Independence and celebrations: Let the Glasgow Games begin

By David Lord / Expert

There was a poignant undercurrent in Glasgow this morning at the opening ceremony of the 20th Commonwealth Games.

If the September 18 independence referendum is carried, Scotland will no longer be included in Team GB for the Olympics, and will no longer be funded by the National Lottery.

As champion cyclist Sir Chris Hoy, one of Scotland’s favourite sons, predicted in May last year, it will take a long time for Scotland to reestablish itself on its own.

All that’s in store, this morning the opening ceremoney took a slow pace until singing legend Rod Stewart and Susan Boyle, winner of “Britain Has Talent” in 2009 took to the stage, still singing like a thrush.

Another Scottish legend, comedian Billy Connolly, was serious when he saluted Nelson Mandela. and right through the ceremony UNICEF ambassadors popped up with the likes of Sachin Tendulkar, hurdler Colin Jackson, and Sir Chris.

The theme was “Children First”, with all ambassadors making a plea to the 1.5 billion television viewers to donate. and stop 18,000 kids suffering from curable diseases in Commonwealth countries dying a day.

It was a solid sell, and hopefully the Commonwealth responded.

The march past of athletes was in region order and not the usual alphabetical list of the 71 countues competing this time.

Asia led off, followed by Oceania led by Australia with champion cyclist Anna Meares the flag-bearer, while New Zealand’s bearer was the legendary shot putter Valeie Evans.

The best story out of Oceania was Niue, a tiny island 2500 kilometres north-east of New Zeland with a total population of 1611 – 11 of them are competing in Glasgow.

The best story out of the Americas came from St Helena, with its oldest inhabitant a 182 year-old giant tortoise Jonathan, celebrated by being on the reverse side of their five cent coin.

On the other side, it must have been tough going for the president of the Commonwealth Games Federation Sir Imran from Malaysia following the air crash that claimed 298 lives just over a week ago.

The Malaysian team wore black armbands in their march past, and a minute’s silence was observed before the Queen officialy opened the Games.

But the lead-in to that was a lighter moment, when Sir Imran and Sir Chris couldn’t open the Queen’s baton that held a message from the Queen inserted in the stem when the baton left Buckingham Palace 288 days ago, and travelled the width and breadth of the Commonwealth for over 100,000 miles and held aloft by 10,000 volunteers

After what seemed an eternity, they eventually extracted the message and handed it to a bemused Queen.

So four hours after it all began, the Queen officially declared the Games open.

Let the Games begin.

The Crowd Says:

2014-07-24T16:47:56+00:00

DaniE

Guest


The Scottie dogs and Prince Imran (who seems to be a genial Hercule Poirot of Malaysia) were the highlights of this opening ceremony for me. Thankfully only two hours - then one nights sleep - then the sport begins!!!

2014-07-24T13:42:44+00:00

Nick

Guest


And of course Scots will no longer be able to latch onto athletes from the rest of the UK as they've been happy to do. I'm not a Londoner but I should imagine they support Hoy and Murray as fellow Brits. In my experience wherever you are in the UK you tend to support your fellow British and Irish - including those from the Irish Republic - sportsmen outside of football, of course, and to some extent rugby.
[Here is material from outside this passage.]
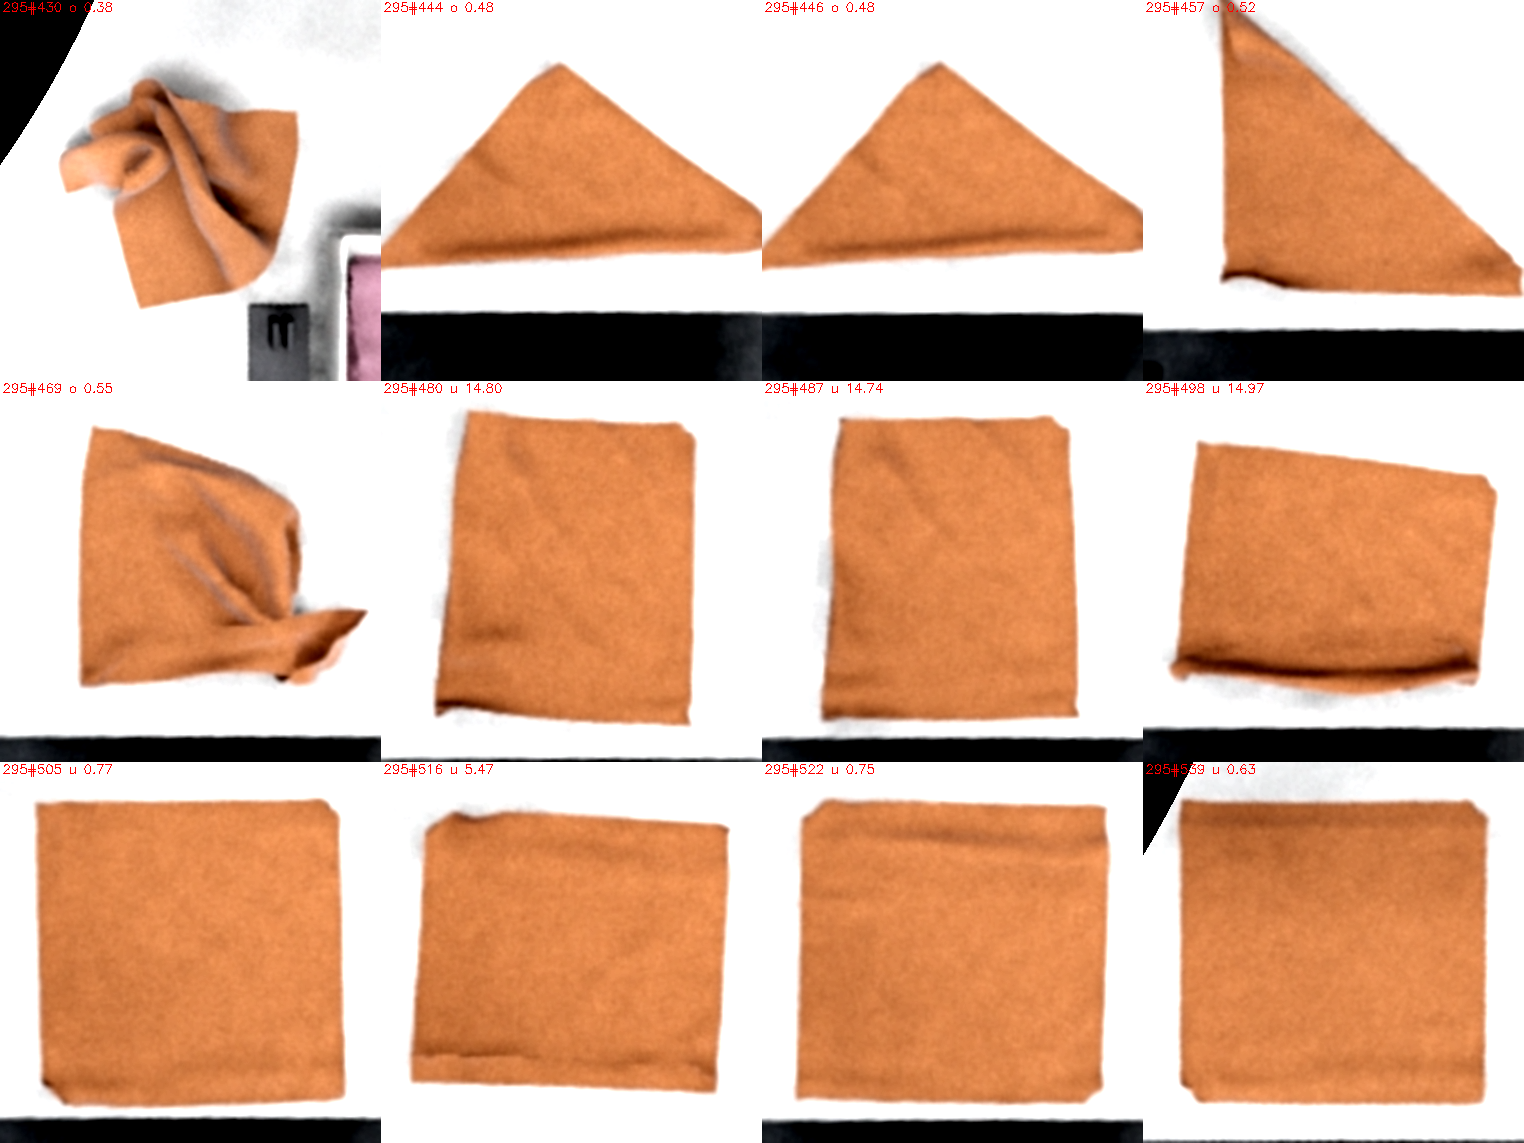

Hoy in particular has emphasised that he's proud of being both Scottish and British. Of course, the nationalist extremists have accused him of being an "anti-Scottish bigot" for his warnings of the risks to Scottish sport of independence.

2014-07-24T10:37:51+00:00

Glenn Innes

Guest


Scotland will not vote for independence in fact it will not even be close, about 60-40 against will be the final score.Scotland would be an economic basket case without tax transfers from England so pragmatism will trump emotion and they will stay in the Union.

2014-07-24T04:16:04+00:00

Football United

Guest


Scottish Sport will be fine in the event of independence, or at least it couldn't get any worse. The pro rugby set up there is already a mess, they will continue to have a strong representation in Golf and the only negative to Scottish Football would be that it is harder for the old firm to join the English System. It's also great for it's athletes in the likes of Cycling, Tennis or other Olympic sport as they can finally compete as Scotland and the Londoners can no longer latch onto Scottish Athletes like Hoy or Andy Murray.